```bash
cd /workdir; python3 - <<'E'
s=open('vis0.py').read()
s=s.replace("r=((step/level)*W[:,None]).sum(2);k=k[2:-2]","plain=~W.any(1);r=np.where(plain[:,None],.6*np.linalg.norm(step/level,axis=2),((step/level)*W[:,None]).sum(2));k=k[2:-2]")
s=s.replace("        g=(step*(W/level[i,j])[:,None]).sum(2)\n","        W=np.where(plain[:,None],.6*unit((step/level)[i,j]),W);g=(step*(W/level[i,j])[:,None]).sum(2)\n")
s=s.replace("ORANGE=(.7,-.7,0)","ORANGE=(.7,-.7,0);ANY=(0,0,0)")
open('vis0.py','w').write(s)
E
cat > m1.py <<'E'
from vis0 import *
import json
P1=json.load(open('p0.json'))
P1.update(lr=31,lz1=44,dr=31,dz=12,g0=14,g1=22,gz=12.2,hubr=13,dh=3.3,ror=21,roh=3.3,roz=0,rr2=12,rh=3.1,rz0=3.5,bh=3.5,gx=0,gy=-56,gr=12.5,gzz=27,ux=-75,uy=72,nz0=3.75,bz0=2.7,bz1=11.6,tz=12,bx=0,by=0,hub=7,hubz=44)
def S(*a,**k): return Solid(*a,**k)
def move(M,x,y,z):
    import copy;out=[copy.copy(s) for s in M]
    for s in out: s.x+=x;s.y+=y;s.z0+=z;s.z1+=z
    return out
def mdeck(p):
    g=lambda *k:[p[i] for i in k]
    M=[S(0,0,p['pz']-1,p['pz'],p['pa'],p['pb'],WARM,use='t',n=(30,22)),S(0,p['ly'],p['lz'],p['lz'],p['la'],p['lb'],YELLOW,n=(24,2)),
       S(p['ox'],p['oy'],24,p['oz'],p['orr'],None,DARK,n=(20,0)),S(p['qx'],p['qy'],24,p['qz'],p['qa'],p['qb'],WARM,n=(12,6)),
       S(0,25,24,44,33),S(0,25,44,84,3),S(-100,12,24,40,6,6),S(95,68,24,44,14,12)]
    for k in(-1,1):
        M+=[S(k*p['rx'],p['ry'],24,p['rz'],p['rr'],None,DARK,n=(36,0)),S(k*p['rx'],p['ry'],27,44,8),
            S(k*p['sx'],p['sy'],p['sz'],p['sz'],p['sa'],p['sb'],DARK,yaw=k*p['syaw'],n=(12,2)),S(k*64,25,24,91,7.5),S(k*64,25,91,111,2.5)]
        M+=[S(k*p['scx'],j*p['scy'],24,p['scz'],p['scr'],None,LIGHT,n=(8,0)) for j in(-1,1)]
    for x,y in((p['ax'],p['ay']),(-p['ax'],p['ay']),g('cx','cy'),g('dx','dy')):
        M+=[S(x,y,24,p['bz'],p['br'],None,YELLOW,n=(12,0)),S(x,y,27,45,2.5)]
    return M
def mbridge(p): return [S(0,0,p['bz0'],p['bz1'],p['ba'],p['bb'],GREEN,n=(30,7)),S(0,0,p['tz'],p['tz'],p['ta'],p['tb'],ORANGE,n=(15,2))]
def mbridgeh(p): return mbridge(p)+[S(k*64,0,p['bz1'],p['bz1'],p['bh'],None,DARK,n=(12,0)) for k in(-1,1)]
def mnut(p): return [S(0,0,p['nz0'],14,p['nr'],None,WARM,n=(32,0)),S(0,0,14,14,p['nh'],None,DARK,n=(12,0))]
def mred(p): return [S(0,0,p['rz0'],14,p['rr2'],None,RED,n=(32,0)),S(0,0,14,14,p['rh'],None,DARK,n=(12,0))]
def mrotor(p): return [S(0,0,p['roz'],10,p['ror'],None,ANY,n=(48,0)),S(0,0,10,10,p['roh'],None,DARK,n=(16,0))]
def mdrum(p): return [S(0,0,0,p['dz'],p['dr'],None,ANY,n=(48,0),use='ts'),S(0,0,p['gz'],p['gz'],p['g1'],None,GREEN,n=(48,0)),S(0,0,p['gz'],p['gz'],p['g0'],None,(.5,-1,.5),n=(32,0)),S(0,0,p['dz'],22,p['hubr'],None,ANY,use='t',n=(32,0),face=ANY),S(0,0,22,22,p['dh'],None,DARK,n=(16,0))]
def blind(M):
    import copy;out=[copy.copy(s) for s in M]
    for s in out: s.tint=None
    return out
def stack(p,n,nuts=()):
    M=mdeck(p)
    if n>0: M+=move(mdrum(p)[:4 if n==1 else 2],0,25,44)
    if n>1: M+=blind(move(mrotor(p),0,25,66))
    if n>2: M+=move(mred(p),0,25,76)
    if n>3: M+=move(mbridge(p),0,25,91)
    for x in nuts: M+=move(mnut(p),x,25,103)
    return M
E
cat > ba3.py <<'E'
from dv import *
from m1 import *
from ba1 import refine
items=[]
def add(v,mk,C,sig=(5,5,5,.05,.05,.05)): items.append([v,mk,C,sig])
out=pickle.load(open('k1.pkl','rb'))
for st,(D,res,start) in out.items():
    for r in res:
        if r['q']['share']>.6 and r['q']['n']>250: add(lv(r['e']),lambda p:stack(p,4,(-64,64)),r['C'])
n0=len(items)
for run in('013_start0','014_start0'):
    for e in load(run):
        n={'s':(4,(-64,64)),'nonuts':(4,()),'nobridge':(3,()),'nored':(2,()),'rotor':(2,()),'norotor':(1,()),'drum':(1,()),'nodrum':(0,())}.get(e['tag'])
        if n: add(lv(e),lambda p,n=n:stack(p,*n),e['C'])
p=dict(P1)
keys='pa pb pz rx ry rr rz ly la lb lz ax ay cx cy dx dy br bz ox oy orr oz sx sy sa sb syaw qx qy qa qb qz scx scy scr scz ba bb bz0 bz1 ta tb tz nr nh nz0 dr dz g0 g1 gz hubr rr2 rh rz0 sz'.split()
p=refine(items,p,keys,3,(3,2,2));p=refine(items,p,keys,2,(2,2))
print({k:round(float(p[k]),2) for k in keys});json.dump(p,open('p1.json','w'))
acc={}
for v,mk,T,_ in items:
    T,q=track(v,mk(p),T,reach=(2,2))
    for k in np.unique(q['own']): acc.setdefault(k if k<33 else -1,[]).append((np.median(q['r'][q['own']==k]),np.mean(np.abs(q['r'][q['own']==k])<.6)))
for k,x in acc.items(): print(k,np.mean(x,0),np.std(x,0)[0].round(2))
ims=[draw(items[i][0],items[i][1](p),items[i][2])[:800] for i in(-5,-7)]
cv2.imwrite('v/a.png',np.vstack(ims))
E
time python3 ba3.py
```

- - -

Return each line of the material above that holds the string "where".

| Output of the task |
s=s.replace("r=((step/level)*W[:,None]).sum(2);k=k[2:-2]","plain=~W.any(1);r=np.where(plain[:,None],.6*np.linalg.norm(step/level,axis=2),((step/level)*W[:,None]).sum(2));k=k[2:-2]")
s=s.replace("        g=(step*(W/level[i,j])[:,None]).sum(2)\n","        W=np.where(plain[:,None],.6*unit((step/level)[i,j]),W);g=(step*(W/level[i,j])[:,None]).sum(2)\n")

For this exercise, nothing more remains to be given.